Drive down elevated IGF-1 and GH levels
In two studies, Somatuline® Depot (lanreotide) Injection demonstrated proven reductions in IGF-1 and GH levels.
At the end of studies 1 and 2, there was an overall reduction in IGF-1 and GH levels.1*

Go for normalized IGF-1 and GH levels
58% of patients had normalized IGF-1 levels at the end of 52 weeks.1*
In addition, 69% of patients had GH levels ≤5.0 ng/mL at the end of study.1*

* Study 1: A 52-week study of 108 patients with acromegaly. Qualified patients were randomized to receive a single deep subcutaneous injection of placebo or Somatuline® Depot (lanreotide) Injection 60 mg, 90 mg, or 120 mg, followed four weeks later by a fixed-dose phase where they received four injections of Somatuline® Depot (lanreotide) Injection, and ending in a dose-titration phase where they received eight injections of Somatuline® Depot (lanreotide) Injection. Injections were given at four-week intervals, and during the dose-titration phase, the dose was titrated twice (every fourth injection), as needed, according to individuals GH and IGF-1 levels. 99 patients completed the dose-titration phase of the study. Final values were calculated by carrying forward the last observation from the 107 patients that participated in the dose-titration phase.

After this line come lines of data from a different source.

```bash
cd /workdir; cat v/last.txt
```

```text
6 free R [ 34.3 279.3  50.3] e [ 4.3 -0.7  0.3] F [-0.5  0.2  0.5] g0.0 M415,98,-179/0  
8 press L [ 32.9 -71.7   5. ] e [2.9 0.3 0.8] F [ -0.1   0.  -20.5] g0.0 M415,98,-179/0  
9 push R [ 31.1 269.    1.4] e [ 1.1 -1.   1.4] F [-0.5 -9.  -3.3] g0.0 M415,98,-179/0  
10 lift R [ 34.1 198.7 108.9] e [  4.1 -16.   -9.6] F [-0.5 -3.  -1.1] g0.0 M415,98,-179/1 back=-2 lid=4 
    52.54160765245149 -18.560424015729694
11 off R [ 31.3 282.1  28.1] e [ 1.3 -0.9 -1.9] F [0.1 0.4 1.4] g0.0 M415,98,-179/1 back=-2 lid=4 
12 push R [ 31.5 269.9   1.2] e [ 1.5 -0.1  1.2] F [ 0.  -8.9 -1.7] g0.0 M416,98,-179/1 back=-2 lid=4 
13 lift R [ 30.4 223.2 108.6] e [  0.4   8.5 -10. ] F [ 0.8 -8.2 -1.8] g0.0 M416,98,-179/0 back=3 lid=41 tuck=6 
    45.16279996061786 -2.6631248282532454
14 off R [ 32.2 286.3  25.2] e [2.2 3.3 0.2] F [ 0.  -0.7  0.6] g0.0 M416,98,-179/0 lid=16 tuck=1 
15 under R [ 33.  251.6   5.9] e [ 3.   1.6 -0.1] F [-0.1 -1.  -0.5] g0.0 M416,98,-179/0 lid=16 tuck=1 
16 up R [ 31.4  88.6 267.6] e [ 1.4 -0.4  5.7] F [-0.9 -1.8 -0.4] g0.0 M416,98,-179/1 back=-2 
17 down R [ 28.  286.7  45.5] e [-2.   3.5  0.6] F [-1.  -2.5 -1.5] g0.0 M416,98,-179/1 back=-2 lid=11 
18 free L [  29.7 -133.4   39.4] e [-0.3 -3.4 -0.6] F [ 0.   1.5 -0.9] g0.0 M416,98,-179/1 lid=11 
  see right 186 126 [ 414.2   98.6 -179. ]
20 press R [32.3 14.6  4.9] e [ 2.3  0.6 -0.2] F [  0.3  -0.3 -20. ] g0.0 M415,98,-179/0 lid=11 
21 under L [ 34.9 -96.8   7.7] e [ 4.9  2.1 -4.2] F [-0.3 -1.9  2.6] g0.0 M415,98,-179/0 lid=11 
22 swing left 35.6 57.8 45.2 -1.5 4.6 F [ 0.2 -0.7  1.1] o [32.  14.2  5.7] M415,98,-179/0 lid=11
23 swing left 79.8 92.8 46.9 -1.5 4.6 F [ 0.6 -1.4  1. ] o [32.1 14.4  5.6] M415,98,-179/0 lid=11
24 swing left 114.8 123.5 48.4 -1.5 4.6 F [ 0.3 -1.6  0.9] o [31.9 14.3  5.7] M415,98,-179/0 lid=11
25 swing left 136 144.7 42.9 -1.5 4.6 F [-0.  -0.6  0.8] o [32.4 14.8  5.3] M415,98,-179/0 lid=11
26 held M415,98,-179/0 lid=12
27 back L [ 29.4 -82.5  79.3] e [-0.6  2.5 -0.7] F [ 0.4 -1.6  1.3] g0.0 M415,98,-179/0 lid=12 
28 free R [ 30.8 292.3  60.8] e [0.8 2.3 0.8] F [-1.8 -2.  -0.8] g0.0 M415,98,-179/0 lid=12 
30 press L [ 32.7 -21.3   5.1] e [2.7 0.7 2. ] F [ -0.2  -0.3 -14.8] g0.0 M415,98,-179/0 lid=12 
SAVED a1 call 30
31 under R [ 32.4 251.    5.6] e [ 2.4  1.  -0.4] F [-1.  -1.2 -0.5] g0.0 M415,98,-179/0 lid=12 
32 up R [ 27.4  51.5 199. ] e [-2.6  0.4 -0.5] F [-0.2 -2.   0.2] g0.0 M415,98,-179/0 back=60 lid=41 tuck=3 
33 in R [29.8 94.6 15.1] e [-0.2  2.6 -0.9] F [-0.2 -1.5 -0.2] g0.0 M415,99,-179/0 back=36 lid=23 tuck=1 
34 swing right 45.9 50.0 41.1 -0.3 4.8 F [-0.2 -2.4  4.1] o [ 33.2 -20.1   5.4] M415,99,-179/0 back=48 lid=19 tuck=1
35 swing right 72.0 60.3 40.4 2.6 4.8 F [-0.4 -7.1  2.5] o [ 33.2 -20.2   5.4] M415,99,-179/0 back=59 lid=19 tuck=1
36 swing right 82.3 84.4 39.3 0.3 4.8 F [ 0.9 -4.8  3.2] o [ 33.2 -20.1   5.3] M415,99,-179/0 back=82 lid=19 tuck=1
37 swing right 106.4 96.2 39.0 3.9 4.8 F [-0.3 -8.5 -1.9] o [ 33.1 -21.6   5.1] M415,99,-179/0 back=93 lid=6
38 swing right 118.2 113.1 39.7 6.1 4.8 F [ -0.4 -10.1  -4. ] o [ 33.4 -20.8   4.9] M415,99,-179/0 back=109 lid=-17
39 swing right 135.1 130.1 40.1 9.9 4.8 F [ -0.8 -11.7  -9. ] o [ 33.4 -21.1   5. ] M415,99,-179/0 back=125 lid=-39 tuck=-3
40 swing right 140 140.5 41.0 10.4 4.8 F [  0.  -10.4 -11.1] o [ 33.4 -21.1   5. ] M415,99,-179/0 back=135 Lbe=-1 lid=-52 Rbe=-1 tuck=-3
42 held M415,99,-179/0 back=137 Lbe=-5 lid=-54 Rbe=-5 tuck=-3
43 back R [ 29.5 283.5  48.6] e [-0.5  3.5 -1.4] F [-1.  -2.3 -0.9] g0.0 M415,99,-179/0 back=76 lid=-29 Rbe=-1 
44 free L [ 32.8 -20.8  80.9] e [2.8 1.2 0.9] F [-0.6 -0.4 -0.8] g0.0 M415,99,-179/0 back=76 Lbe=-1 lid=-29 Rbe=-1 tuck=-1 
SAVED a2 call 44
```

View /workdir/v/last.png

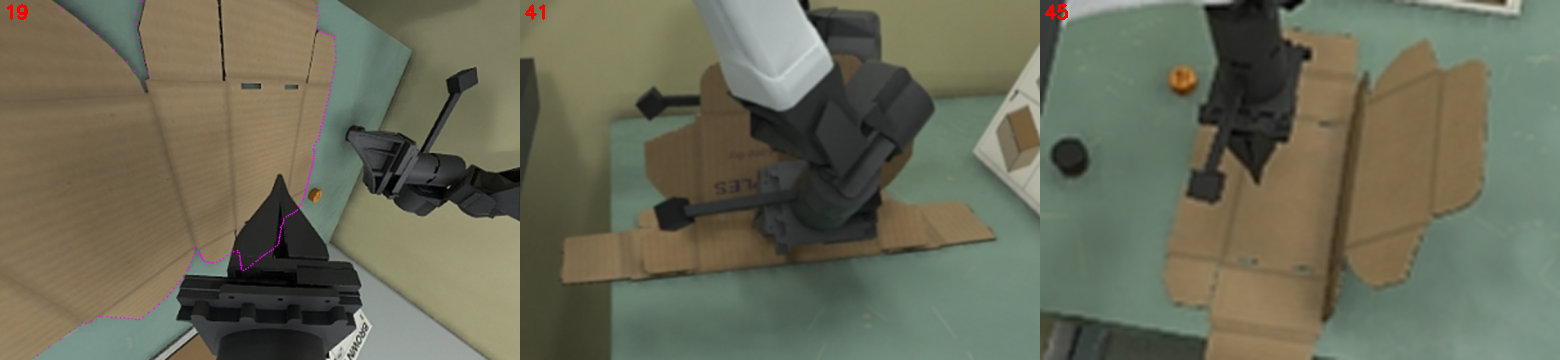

Study 2: A 48-week open-label, uncontrolled multicenter study that enrolled 63 patients who had an IGF-1 concentration ≥1.3 times the upper limit of the age-adjusted normal range. In the fixed-dose phase, patients received four deep subcutaneous injections of Somatuline® Depot (lanreotide) Injection 90 mg at four-week intervals. Patients then entered a dose-titration phase where the dose of Somatuline® Depot (lanreotide) Injection was adjusted based on GH and IGF-1 levels at the beginning of the dose-titration phase and, if necessary, again after another four injections. Patients titrated up to the maximum dose (120 mg) were not allowed to titrate down again. 57 patients completed the dose-titration phase of the study. Final values were calculated by carrying forward the last observation from all 63 patients.